Amazon is both a case study in excessive tax breaks and symptom of low-wage jobs.  Here, the behemoth – 2019 gross profit $115 billion – received a 15-year PILOT that waived $15.2 million in city and county property taxes – $8.6 million county and $6.6 million city – in return for 600 jobs.

However, across the state, Chattanooga’s incentive was $9 million for 11 years for 1,249 jobs.

Memphis now has an Amazon receiving center, a sortation center, a delivery station, and a fulfillment center, and we celebrate them as if they are accomplishing any of our most pressing priorities – raising incomes and upgrading worker skills.

It’s a serious price being paid by communities chasing Amazon facilities.  According to a report by the Economic Policy Institute, “when Amazon opens a new fulfillment center, the host county gains roughly 30% more warehousing and storage jobs but no new net jobs overall, as the jobs created in warehousing and storage are likely offset by job losses in other industries.”

That said, Shelby County is hardly an average host county.  We already have a disproportionate share of these kinds of jobs, and it is the major reason that are hourly wages are going in the wrong direction.

PILOT Reform

The opening of an Amazon fulfillment center does not lead to an increase in countywide employment, the study concluded, adding the Amazon fulfillment center is a “completely ineffective” way to boost employment.  That said, it’s also an ineffective way to boost incomes.

Two years ago, the Upjohn Institute studied economic development incentives and recommended the following improvements – all of which would be relevant here:

  • Target incentives at firms with high job multipliers.
  • Target firms that pay a high wage premium.
  • Target created jobs at the locally unemployed.
  • Minimize long-term incentives.
  • Don’t finance incentives by cutting education spending.
  • Focus less on tax incentives and more on incentives that are customized services to small and medium-sized businesses.
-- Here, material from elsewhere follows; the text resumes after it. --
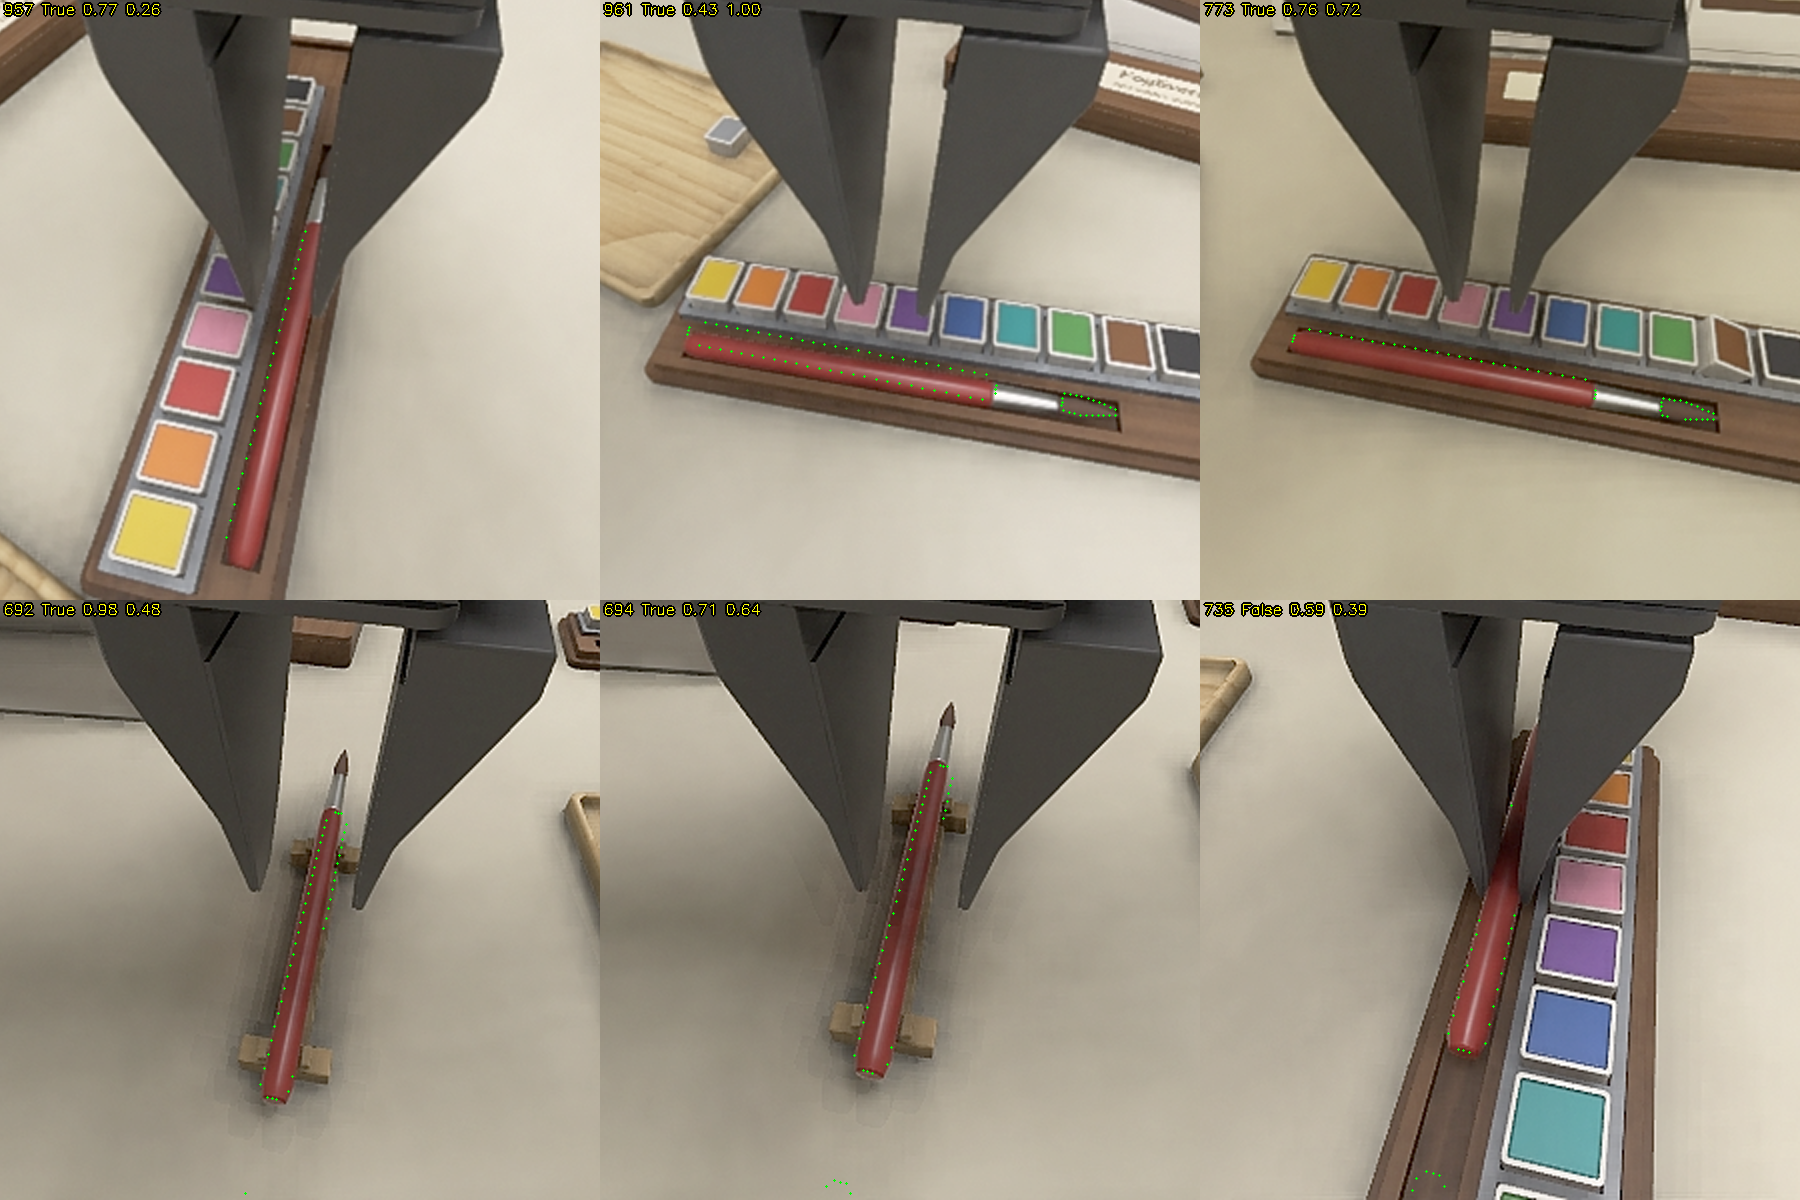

In other words, tax breaks should be limited by being targeted and should not sacrifice a broader economic development strategy, which includes investmentments in workforce skills, small and medium-sized business development centers, customized job training, place-based development, and quality of life.

Back to the main point, the success of the PILOT programs should be based on their positive impact on incomes. It’s on that measurement that they are failing.

Change will only come when decisionmakers are not only interested in the number of jobs but more importantly, their quality.